Si tratta di attività molto semplici, come il tiro di un automobile con una fune. Chiederemo a chi vorrà partecipare di versare la cifra simbolica di un euro che sarà anch’essa devoluta ad Avsi.

Avete intenzione di coinvolgere anche i professori?

Sì. Tra le altre iniziative che intendiamo svolgere in questi giorni, porteremo loro delle torte. Sarà un’occasione importante per raccontargli quale esperienza stiamo vivendo e perché sosteniamo Avsi.

Come siete riusciti a mettere in piedi l’evento?

Abbiamo iniziato a organizzare tutto circa tre settimane fa, suddividendoci i compiti: alcuni hanno pensato alla cucina, altri all’allestimento della piazza e del palco, altri ancora si sono occupati di tutta la fase burocratica, come delle richiesta dei permessi.   

Quante persone sono coinvolte?

 

Una quindicina. Ma nel giorno delle Tende saremo almeno un centinaio.

Perché avete deciso di dar vita a tutto ciò?

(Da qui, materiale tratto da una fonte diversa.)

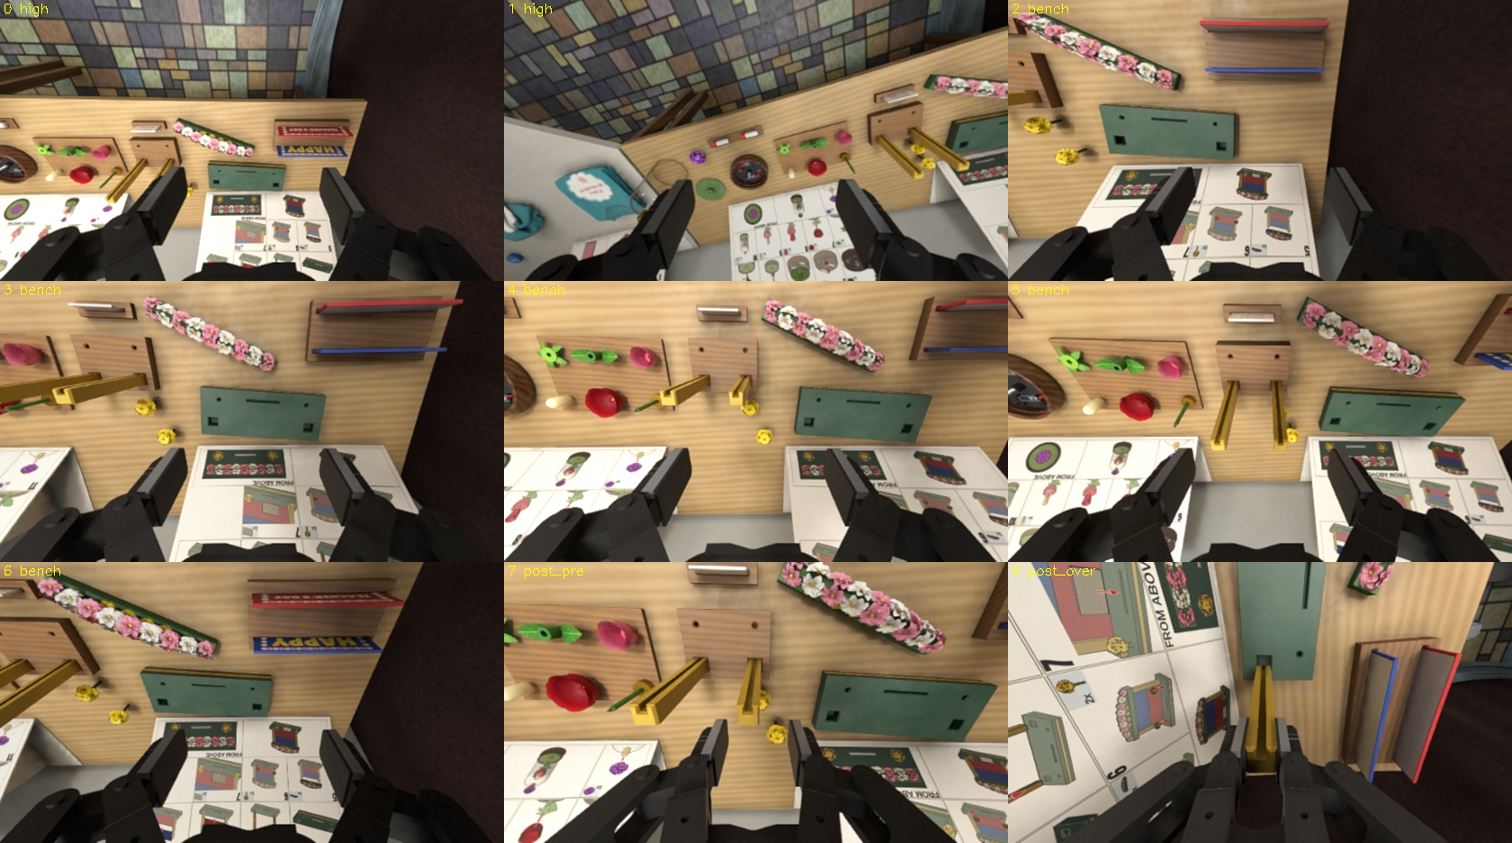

Anche quest’anno abbiamo deciso di fare le Tende perché rappresentano l’occasione per testimoniare l’esperienza cristiana che stiamo vivendo. Conoscendo Avsi attraverso Alberto Piatti  e altre persone che ci lavorano, ci siamo resi conto, anche a livello formativo, che l’esperienza che portano in tutto il mondo è la traduzione più manifesta di cosa rende possibile l’esperienza cristiana che abbiamo incontrato. Tenere questo evento in piazza, può essere l’occasione per far sì che tutto questo possa diventare più chiaro anche per noi.

Cosa vi ha colpito, in particolare?

Lo sguardo nuovo che loro hanno imparato nello stare di fronte a tutti i soggetti, dall’Africa ad Haiti. Qualcosa che reputiamo interessante anche all’interno delle aule del Politecnico.

Perché uno studente di Milano dovrebbe dedicare del tempo alle sofferenze di Paesi così distanti?

Alberto Piatti ci ha fatto capire che dedicarsi ad un impegno simile non solo ci fa essere in grado di guardare con uno sguardo più umano Paesi che, tutto sommato, sono a migliaia di chilometri di distanza; ma ci rende capaci di vivere le circostanze attuali, come lo studio o il rapporto con gli amici, in maniera più interessante.